N is for Noomo by Nett

Noomo, the cover boy
I’m a kiddie lit junkie. I say it proudly. My library contains many of Lang’s Rainbow Fairy Tales books, AB THE CAVE BOY, as many of Terhune’s collie books as I can find, SOUTH SEA ADVENTURES, as many Freddie the Pig books as I can lay hands on, FIVE BOYS IN A CAVE, and Roger Nett’s THORNTREE MEADOWS.
THORNTREE MEADOWS was first published in 1957. I don’t know when I first read it, or when I lost it, but it was only a few years ago that my mother, through the power of the internet, surprised me by buying me a copy. I was afraid to re-read it, afraid it wouldn’t be as good as I remembered. I’m happy to report that it was.
Now, Kirkus gave it a bad review, which only means that the Kirkus reviewer is not seriously twisted. That could be a good thing, or a bad thing, depending on one’s attitude toward serious twistiosity.

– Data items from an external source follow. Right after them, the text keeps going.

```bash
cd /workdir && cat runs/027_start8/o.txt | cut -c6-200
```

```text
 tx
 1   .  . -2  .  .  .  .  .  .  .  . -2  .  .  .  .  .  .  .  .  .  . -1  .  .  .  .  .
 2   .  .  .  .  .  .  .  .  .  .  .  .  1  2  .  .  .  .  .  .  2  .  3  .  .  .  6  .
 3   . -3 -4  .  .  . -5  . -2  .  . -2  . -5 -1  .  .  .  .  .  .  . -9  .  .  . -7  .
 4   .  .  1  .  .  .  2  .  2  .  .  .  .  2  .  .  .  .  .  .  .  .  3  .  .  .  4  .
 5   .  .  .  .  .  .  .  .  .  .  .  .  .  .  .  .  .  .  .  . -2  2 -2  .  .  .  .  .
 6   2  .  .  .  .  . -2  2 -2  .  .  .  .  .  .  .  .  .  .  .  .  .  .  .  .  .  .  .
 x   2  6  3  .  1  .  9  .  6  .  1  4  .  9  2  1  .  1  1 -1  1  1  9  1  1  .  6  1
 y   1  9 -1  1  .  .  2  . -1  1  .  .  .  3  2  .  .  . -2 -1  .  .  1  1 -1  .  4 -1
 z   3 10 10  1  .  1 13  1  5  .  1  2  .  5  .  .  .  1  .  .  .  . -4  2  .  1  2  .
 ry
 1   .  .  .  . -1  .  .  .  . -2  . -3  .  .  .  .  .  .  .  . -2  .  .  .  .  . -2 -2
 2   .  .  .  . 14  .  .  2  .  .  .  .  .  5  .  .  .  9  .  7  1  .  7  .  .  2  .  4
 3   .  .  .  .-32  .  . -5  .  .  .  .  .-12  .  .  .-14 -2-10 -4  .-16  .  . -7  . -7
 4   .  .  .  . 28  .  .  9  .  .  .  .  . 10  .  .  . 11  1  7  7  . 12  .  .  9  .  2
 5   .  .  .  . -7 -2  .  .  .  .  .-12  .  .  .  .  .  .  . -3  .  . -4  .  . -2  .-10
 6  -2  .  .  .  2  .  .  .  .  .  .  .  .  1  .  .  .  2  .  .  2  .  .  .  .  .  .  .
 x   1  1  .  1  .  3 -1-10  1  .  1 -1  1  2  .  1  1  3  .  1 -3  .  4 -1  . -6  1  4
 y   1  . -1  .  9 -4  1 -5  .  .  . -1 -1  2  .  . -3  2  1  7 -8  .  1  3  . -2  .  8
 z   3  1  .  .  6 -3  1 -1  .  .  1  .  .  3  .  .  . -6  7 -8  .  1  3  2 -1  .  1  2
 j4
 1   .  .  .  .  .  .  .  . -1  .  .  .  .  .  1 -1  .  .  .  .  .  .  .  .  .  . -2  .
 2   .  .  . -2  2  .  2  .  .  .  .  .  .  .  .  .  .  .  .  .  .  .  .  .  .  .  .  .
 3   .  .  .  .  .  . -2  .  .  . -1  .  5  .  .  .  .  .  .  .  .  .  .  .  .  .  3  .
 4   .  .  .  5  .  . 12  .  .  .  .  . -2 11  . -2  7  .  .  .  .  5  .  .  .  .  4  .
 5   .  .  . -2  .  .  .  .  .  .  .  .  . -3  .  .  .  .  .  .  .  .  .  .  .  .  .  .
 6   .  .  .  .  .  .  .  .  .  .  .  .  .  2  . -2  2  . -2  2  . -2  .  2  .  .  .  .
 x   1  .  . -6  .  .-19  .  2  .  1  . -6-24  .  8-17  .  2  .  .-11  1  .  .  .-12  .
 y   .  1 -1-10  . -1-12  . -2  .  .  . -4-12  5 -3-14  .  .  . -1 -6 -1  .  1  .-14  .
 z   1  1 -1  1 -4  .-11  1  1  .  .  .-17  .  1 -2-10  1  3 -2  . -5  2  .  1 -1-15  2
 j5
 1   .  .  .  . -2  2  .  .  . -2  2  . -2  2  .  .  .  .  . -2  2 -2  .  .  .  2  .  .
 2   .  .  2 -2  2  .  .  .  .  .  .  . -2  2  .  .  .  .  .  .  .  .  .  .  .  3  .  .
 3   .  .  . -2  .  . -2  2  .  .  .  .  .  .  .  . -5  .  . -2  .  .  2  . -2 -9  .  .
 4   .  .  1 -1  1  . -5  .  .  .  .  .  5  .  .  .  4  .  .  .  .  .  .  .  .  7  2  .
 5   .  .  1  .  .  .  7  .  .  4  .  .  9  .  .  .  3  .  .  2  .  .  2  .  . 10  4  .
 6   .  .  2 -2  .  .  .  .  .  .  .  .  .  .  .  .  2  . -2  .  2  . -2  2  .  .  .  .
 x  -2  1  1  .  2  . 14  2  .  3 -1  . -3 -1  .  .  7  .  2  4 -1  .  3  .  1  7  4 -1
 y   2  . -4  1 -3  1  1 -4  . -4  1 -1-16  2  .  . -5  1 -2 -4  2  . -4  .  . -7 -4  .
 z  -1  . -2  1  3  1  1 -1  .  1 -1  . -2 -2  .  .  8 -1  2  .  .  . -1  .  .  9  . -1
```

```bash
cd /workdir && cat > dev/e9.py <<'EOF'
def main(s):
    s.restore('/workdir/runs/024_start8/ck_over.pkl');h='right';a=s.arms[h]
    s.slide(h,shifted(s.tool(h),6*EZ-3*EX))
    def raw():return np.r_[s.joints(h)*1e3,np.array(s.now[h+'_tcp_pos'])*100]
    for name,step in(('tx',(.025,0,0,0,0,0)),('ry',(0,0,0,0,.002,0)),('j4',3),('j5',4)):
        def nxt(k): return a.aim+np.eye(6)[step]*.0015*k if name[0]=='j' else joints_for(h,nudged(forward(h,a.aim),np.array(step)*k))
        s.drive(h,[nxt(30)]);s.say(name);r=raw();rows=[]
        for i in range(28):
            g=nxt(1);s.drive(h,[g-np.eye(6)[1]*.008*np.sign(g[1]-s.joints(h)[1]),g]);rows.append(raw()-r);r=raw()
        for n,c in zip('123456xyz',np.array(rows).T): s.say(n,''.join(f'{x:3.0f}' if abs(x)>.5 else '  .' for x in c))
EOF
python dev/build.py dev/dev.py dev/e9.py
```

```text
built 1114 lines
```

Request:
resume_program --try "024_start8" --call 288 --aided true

Noomo, the lead character in THORNTREE MEADOWS, is a hippopotamus who shares a bucolic area in what appears to be England? America? some temperate zone, at any rate, with an aardvark, a pig named Hamlet, and a living stuffed dog named Orlon. There is no explanation given of why these animals are in this place, or how a dog that is a toy dog with a tag sewn into his ear (that’s how they know his name is Orlon) is alive. The story doesn’t break stride when the aardvark’s den is flooded and they use Orlon to mop it out. He doesn’t mind.
Then there’s the time the ants kidnap the aardvark and hold him for ransom until he promises not to eat them anymore.
Noomo is a rather philosophical hippopotamus, though not quite the “uncarved block” that is Pooh.
THORNTREE MEADOWS makes me happy. And that’s a good thing.
A WRITING PROMPT FOR YOU: What was your character’s favorite story when he or she was little?